Market Sector Update
- I know we sound like a bit of a broken record these days, but the equity markets were able to eke out yet another positive return during the first quarter. Albeit small, this marks the 9th straight quarter of positive returns for the S&P 500 and 24 of the last 28 quarters, dating back to the second quarter of 2009.
- We believe we should stay grounded in the reality that we are likely due for some kind of a correction in this ongoing, multi-year bull market.
- As we embark on the upcoming earnings season, we think expectations have generally moved a bit lower throughout the quarter, which should set us up for some positive surprises, relative to lowered expectations. Playing into this has been the negative impact of weather during the quarter as well as the negative impact to earnings from a significantly stronger dollar.
- Unfortunately, it appears that the dollar could continue to strengthen, which would further dampen the outlook for corporate profits.

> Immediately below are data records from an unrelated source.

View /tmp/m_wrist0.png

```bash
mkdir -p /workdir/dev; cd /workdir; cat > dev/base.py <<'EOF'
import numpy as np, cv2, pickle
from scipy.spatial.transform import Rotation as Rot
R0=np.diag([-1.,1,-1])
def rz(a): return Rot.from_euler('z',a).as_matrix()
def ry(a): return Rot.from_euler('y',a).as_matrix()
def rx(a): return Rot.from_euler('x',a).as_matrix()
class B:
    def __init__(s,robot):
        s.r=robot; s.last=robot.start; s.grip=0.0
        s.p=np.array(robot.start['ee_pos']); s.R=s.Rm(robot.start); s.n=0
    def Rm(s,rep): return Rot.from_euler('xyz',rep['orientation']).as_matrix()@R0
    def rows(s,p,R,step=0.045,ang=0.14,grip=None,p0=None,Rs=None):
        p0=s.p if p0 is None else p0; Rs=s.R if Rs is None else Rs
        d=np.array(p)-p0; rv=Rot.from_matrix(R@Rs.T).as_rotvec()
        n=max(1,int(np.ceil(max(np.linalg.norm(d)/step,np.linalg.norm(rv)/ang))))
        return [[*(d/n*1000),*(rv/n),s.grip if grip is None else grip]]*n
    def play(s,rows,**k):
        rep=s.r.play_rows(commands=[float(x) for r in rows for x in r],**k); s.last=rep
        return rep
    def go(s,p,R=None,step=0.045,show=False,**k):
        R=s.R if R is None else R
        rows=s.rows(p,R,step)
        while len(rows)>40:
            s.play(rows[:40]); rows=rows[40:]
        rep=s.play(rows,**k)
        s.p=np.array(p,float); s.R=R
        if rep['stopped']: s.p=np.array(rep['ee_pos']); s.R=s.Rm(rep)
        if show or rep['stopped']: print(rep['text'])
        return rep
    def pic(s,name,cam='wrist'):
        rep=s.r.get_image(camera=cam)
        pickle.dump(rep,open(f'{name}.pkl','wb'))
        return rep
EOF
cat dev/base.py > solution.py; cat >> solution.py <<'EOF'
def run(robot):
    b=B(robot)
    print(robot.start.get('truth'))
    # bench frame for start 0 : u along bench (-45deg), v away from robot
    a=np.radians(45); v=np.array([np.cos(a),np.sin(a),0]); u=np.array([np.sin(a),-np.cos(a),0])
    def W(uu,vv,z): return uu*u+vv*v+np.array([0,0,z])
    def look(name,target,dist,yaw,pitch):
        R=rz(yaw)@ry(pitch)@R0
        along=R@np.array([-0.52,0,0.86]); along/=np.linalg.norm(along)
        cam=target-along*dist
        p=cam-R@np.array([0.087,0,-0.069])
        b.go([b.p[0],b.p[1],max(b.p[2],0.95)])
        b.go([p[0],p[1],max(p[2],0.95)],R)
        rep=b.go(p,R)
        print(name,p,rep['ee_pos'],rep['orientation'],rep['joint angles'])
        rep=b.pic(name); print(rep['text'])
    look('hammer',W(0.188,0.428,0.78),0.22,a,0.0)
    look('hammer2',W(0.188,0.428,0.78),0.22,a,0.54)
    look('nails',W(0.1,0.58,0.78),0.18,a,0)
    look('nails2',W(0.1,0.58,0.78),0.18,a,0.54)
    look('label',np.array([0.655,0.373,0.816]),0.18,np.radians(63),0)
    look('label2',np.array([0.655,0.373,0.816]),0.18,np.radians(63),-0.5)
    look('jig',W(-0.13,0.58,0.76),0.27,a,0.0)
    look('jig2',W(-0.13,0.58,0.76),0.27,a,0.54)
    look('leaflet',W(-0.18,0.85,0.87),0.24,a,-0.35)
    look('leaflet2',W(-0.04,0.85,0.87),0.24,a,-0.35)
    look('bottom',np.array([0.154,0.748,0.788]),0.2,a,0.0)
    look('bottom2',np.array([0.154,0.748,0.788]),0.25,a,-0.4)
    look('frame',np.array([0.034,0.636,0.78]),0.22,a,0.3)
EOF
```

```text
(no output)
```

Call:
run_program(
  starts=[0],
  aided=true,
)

- Although first quarter gross domestic product (GDP) data will likely be weaker than most were expecting, we believe that a significant piece of this is tied to the weather and we will see a steady bounce in the second quarter GDP. We expect to begin to see the benefits of lower gas prices work thru the system and lead to a bump in consumer spending.
- The Fund outperformed its S&P 500 Index benchmark during the quarter, before the effects of sales charge.
- We remained fully invested throughout the quarter and had some very strong performers in some of the Fund’s top holdings. Specifically, Apple Inc., our largest holding had another strong quarter and we believe the company is positioned to exceed expectations for the next few quarters as demand for the new iPhone is proving to be its best launch in the company’s history.
- Specialty pharmaceuticals, biotechnology and generic pharmaceuticals have all been strong performers for the Fund over the past 12 months and continued to be strong performers during the quarter. The Fund has been the beneficiary of a renaissance in research and development productivity, sales leverage, ongoing merger and acquisition activity and reasonable valuations. We’ve been fortunate to reap the rewards as the stock prices of Fund holdings have marched higher.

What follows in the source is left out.